Bernadette received her PhD in English Literature from Cornell University in 2016. Her research focuses on how Romantic and Victorian literature and culture both contribute to and challenge our understanding of what it means to be modern. Her book manuscript, Grounds of the Modern: Unearthing the Past in Nineteenth-Century British Literature, 1798-1897, explores how a variety of Romantic and Victorian writers, including William Wordsworth, Percy Shelley, Mary Shelley, Charlotte Smith, Gerard Manley Hopkins, and Lord Alfred Tennyson navigate modernity's perceived groundlessness by invoking past "grounds" for literature, faith, and knowledge.
Bernadette's scholarship has appeared in New Literary History, Essays in Romanticism, and Literature Compass and has been presented at the conventions of the North American Society for the Study of Romanticism (NASSR), the North American Victorian Studies Association (NAVSA), and the American Comparative Literature Association (ACLA), as well as other academic conferences.

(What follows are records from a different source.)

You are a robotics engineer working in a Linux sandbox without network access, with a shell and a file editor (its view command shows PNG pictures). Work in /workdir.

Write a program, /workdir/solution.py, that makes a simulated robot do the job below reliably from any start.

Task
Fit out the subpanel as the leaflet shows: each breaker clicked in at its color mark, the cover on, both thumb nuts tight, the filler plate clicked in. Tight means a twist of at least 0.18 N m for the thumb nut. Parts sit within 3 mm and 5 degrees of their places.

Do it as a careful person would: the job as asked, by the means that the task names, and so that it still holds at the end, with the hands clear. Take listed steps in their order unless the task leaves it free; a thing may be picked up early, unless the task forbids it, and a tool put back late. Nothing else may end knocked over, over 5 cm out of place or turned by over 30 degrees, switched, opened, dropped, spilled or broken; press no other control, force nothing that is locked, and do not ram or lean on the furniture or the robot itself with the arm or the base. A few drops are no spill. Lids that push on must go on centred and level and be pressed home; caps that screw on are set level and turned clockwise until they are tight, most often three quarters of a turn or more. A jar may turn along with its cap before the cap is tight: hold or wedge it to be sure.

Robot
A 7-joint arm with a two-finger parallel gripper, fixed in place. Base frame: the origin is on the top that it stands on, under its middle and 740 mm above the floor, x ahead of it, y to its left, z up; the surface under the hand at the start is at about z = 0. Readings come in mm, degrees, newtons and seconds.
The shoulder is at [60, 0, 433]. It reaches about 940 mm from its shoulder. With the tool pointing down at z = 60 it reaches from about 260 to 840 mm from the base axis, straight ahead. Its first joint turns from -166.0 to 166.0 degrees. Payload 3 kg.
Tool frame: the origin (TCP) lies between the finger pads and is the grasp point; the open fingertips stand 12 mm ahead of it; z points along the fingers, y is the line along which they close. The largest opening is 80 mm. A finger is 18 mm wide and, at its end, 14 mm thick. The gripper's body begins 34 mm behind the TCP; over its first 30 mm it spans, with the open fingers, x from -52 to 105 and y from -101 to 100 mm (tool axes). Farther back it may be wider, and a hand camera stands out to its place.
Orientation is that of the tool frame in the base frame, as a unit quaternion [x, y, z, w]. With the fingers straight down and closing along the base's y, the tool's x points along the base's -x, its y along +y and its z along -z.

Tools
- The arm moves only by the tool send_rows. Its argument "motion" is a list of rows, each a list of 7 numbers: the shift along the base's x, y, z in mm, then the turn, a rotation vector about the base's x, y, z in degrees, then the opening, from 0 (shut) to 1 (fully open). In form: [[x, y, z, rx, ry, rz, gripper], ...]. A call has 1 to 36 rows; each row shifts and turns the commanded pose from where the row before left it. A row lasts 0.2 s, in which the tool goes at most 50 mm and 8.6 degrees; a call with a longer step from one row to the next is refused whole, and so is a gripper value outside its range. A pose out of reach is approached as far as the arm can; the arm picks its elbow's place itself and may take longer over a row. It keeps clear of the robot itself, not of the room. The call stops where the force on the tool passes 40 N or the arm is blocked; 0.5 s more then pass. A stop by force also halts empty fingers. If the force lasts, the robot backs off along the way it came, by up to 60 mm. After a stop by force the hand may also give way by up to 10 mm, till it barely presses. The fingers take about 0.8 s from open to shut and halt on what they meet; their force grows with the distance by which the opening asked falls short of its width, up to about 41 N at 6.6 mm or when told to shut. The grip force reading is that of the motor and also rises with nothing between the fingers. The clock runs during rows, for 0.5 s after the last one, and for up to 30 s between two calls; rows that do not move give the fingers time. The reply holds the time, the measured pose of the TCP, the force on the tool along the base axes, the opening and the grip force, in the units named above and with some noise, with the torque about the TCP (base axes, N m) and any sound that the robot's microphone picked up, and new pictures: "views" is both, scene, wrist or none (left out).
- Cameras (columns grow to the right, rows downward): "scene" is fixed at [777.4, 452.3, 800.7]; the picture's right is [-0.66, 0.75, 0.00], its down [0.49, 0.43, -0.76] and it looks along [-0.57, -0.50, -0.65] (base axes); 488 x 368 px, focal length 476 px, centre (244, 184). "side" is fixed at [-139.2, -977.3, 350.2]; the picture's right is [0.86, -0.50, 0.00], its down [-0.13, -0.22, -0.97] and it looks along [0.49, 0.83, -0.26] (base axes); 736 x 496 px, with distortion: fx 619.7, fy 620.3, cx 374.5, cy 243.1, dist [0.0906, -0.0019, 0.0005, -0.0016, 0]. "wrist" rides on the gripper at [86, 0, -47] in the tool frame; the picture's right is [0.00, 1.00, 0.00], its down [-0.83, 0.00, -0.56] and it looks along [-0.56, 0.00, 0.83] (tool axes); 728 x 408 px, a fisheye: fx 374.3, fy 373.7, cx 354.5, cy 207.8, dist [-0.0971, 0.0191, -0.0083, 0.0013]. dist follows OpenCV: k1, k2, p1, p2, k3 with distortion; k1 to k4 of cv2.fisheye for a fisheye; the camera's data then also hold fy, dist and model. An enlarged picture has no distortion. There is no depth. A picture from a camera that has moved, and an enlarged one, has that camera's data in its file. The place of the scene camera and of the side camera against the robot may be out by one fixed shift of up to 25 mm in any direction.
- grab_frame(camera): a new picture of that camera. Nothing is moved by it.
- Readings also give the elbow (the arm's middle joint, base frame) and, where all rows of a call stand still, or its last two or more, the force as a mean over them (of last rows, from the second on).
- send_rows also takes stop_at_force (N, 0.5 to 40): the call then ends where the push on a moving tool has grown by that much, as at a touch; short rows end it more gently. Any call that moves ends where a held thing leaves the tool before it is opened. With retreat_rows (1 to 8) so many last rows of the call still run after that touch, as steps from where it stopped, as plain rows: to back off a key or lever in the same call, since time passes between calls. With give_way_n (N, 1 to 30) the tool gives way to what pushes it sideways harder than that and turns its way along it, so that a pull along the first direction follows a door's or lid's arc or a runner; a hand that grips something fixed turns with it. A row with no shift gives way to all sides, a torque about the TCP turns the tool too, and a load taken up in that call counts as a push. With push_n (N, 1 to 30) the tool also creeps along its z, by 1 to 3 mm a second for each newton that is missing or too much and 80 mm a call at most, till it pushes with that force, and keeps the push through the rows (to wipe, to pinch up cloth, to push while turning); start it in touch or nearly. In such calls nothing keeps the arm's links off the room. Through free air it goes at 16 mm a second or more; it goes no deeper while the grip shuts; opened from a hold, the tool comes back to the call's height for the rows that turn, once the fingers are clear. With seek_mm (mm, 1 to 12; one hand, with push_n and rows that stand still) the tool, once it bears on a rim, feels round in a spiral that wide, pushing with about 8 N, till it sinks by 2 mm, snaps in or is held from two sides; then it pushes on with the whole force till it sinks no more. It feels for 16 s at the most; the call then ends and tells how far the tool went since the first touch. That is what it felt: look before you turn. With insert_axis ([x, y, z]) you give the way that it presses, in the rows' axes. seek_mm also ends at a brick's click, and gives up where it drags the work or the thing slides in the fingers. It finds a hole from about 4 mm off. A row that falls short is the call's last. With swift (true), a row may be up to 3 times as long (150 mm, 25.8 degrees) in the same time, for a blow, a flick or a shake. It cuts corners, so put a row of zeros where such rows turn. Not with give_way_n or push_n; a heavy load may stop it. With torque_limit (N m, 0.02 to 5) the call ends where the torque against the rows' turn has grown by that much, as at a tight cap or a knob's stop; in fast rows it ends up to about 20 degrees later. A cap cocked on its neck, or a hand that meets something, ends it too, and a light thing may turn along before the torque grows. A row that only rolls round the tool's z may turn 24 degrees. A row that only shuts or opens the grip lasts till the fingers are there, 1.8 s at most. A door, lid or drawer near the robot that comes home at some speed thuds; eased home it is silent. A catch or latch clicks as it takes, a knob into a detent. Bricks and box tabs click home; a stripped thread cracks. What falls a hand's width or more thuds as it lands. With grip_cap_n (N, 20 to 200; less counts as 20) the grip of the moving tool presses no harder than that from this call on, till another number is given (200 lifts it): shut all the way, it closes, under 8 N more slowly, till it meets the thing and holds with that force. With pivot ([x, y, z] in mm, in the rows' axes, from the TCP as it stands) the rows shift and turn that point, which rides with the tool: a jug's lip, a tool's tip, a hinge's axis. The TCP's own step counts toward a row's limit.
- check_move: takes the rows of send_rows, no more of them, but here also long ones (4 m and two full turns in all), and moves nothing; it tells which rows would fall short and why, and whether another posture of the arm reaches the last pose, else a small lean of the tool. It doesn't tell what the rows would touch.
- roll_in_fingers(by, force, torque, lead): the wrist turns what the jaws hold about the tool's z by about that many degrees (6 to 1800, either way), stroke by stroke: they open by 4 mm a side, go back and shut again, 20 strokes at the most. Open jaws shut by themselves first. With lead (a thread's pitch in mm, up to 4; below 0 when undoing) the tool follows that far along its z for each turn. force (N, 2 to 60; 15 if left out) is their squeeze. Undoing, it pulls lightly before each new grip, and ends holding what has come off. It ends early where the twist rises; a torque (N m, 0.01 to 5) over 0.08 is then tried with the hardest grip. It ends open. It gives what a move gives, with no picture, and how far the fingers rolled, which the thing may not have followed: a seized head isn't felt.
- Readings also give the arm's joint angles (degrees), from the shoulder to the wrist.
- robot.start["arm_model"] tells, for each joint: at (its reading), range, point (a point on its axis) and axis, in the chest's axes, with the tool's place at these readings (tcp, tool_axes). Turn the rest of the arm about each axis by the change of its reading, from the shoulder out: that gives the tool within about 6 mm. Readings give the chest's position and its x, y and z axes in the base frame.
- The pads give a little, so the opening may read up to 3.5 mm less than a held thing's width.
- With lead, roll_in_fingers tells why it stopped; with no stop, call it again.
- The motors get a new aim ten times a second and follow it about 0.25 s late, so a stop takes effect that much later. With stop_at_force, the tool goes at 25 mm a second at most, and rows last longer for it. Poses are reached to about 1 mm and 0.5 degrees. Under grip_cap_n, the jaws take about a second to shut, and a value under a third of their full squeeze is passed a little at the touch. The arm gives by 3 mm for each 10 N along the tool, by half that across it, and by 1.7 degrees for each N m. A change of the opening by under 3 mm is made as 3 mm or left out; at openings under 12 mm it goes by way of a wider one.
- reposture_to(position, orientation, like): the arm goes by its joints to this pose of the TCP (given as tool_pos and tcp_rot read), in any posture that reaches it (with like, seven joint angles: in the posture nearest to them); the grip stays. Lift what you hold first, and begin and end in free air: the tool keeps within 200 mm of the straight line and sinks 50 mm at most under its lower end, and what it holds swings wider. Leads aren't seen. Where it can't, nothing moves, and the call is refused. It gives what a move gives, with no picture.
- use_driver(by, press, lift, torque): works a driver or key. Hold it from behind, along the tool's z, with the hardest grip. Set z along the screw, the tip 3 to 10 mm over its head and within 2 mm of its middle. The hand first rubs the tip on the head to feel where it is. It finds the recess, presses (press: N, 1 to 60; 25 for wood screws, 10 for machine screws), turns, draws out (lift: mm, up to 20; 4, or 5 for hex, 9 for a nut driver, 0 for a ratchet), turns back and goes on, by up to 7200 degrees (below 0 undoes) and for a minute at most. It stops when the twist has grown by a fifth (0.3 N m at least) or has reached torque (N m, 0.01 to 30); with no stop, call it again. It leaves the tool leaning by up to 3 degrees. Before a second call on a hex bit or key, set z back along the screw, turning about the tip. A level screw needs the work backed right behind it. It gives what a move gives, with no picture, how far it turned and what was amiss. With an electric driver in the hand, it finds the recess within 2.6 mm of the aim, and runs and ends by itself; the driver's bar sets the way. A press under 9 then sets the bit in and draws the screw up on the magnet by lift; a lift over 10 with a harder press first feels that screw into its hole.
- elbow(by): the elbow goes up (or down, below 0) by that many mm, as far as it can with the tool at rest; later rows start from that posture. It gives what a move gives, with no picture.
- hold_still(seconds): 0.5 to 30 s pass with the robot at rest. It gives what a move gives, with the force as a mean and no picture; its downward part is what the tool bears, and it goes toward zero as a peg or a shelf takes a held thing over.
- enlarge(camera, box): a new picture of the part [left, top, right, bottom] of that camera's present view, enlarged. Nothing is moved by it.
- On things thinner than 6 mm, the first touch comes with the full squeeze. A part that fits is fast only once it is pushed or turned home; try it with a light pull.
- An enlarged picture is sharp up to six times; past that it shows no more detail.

While at Cornell, Bernadette taught a variety of courses, including a class on the role of faith and doubt in nineteenth- and twentieth-century literature and a class on the digital humanities. In 2015, she was awarded the Joseph F. Martino Lectureship for Undergraduate Teaching from the Cornell English Department. She currently serves as a Professor of Practice in the English Department at Tulane, where she teaches first-year writing and a service-learning course that introduces Tulane students to the thought of Plato, Aristotle, Seneca, and Quintilian while guiding them through the process of coaching debate at local middle schools.